2017 U Sports Men's Basketball Championship
- Teams: Eight
- Finals site: Scotiabank Centre Halifax, Nova Scotia
- Champions: Carleton Ravens (7th title)
- Runner-up: Ryerson Rams

= 2017 U Sports Men's Basketball Championship =

Canadian university basketball championship

The 2017 U Sports Men's Basketball Championship was held March 9–12, 2017 in Halifax, Nova Scotia, to determine a national champion for the 2016–17 U Sports men's basketball season. It was hosted by Dalhousie University at the Scotiabank Centre, the first time since 1987 that Dalhousie hosted the tournament.

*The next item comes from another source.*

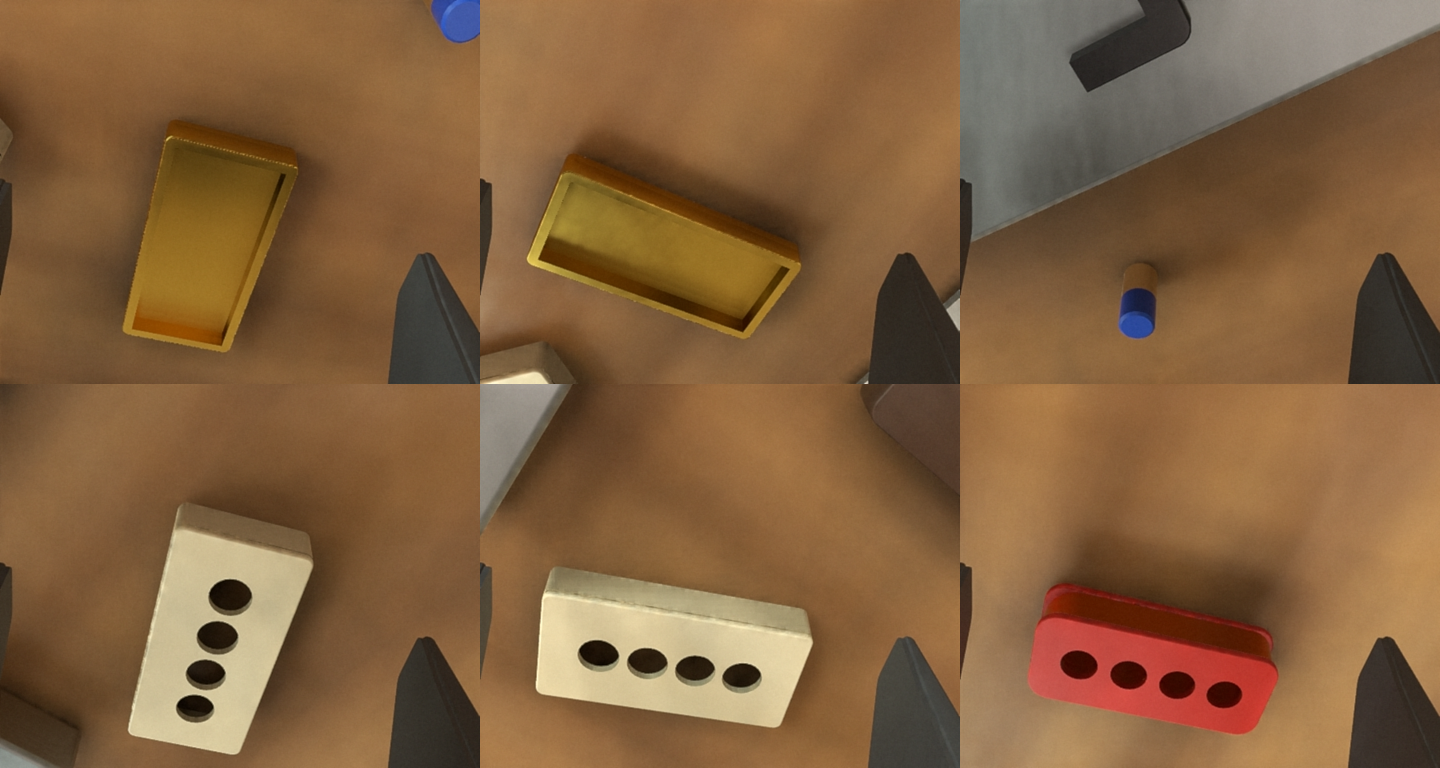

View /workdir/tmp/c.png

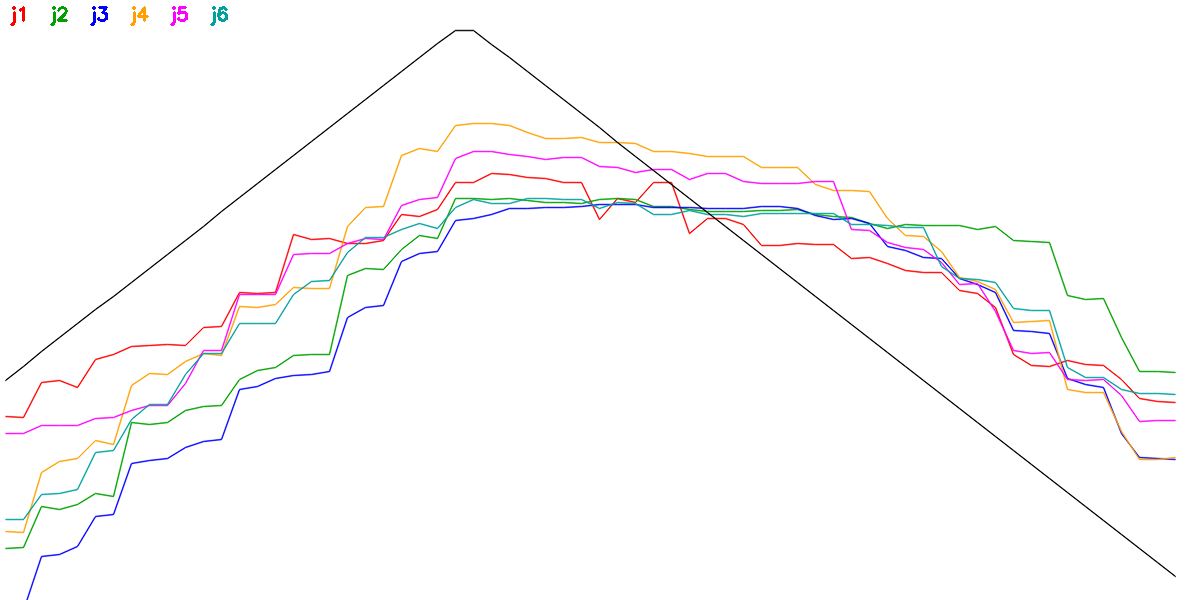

The Carleton Ravens won their seventh straight title, their 13th in 15 years, this time over the Ryerson Rams, who came into the tournament ranked number one in the country. The Dalhousie Tigers took their first ever bronze medal by defeating the McGill Redmen. Carleton extended its record number of men's national basketball championships, more than any top division college in Canada or the United States.

All tournament games were shown live online via the U Sports website (using Stretch Internet). The semi-final and final games were on television's Sportsnet 360 and on its online service.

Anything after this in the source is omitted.